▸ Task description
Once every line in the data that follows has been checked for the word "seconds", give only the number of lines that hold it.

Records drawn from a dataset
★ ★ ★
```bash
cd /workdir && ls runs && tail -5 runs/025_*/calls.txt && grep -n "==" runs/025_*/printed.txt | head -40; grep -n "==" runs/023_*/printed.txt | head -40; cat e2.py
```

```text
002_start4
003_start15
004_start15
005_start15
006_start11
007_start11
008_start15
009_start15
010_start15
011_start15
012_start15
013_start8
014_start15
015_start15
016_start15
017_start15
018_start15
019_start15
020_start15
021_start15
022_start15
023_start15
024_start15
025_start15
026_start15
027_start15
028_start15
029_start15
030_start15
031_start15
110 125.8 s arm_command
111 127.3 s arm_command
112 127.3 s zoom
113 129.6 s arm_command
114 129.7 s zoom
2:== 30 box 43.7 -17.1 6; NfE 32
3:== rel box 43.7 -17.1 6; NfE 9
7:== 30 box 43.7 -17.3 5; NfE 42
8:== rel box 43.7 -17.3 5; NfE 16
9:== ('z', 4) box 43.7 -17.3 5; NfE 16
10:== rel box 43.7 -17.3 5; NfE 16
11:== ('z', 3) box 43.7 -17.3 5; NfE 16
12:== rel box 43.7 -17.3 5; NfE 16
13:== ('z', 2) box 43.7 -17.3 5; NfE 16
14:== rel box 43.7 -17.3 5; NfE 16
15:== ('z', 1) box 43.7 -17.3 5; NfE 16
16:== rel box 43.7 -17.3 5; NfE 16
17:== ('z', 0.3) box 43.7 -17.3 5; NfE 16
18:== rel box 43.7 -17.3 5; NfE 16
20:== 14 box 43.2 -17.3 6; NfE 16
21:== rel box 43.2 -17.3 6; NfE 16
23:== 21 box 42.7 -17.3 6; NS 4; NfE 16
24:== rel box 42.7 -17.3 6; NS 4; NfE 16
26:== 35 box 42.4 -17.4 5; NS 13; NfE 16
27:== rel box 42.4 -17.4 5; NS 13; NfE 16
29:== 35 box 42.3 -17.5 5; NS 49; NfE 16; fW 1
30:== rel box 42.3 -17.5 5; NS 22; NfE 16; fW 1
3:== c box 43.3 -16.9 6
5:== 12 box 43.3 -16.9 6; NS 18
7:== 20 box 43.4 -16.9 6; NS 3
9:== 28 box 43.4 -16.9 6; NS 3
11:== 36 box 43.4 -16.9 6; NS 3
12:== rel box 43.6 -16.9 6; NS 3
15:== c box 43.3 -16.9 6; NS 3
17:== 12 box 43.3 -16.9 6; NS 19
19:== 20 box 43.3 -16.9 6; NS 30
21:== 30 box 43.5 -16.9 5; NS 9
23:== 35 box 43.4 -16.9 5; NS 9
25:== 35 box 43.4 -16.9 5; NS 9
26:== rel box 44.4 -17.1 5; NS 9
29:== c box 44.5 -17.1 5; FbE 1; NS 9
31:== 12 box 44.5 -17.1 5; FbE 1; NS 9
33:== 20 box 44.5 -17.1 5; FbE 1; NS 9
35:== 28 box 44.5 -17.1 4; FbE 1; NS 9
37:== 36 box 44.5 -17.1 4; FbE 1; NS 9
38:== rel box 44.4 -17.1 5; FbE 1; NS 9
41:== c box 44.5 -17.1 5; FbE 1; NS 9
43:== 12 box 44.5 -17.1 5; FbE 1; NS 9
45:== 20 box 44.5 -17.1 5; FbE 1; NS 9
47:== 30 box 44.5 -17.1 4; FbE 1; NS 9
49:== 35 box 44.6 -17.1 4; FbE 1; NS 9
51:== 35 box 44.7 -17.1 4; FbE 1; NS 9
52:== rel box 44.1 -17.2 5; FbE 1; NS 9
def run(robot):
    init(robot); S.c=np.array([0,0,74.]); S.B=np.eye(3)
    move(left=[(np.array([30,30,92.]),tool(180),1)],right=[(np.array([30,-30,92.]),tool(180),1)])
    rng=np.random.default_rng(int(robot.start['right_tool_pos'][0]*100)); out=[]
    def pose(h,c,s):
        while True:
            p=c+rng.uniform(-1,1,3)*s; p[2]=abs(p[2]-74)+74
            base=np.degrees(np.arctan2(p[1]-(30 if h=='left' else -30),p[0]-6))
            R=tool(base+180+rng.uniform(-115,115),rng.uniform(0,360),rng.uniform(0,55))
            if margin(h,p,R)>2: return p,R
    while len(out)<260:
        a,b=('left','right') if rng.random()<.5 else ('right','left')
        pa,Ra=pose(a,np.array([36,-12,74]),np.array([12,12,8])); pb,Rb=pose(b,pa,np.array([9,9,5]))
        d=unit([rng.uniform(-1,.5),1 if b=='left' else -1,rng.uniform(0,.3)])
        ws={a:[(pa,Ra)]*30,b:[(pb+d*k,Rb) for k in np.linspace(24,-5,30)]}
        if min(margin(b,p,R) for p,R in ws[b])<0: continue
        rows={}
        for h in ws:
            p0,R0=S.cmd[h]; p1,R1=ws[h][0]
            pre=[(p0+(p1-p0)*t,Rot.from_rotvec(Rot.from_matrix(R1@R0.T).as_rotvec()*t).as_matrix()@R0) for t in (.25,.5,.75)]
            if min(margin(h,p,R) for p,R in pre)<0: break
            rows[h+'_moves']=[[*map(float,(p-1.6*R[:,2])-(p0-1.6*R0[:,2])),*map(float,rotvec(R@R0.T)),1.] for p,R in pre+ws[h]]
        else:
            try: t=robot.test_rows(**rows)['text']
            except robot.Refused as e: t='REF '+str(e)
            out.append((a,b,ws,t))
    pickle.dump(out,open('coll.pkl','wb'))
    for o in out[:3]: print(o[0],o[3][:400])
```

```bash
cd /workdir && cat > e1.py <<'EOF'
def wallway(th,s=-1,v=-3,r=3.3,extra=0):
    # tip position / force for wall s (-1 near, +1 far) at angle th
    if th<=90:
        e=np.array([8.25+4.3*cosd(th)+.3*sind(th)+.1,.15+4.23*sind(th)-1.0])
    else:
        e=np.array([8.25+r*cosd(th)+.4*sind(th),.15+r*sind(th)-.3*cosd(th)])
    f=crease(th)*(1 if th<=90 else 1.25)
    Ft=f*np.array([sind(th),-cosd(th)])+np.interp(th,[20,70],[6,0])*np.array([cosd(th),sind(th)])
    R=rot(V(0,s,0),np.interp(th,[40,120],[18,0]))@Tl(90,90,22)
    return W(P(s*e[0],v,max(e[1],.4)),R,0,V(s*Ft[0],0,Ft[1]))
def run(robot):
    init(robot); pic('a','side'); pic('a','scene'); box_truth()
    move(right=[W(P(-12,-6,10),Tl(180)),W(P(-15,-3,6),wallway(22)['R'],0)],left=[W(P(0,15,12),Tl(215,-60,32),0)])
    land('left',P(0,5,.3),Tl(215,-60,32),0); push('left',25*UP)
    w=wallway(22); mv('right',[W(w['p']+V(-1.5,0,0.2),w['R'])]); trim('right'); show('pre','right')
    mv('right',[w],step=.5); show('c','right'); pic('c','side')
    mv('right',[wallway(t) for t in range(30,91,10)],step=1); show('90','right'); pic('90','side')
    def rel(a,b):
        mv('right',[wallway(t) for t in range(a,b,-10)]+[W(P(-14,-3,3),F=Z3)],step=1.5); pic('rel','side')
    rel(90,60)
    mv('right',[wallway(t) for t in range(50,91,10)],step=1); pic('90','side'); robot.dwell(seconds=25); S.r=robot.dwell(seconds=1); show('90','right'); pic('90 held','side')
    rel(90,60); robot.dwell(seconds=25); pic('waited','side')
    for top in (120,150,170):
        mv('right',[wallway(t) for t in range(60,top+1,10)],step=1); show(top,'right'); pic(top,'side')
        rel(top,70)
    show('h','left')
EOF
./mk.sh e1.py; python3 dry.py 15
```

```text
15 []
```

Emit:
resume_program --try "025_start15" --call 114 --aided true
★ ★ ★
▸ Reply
2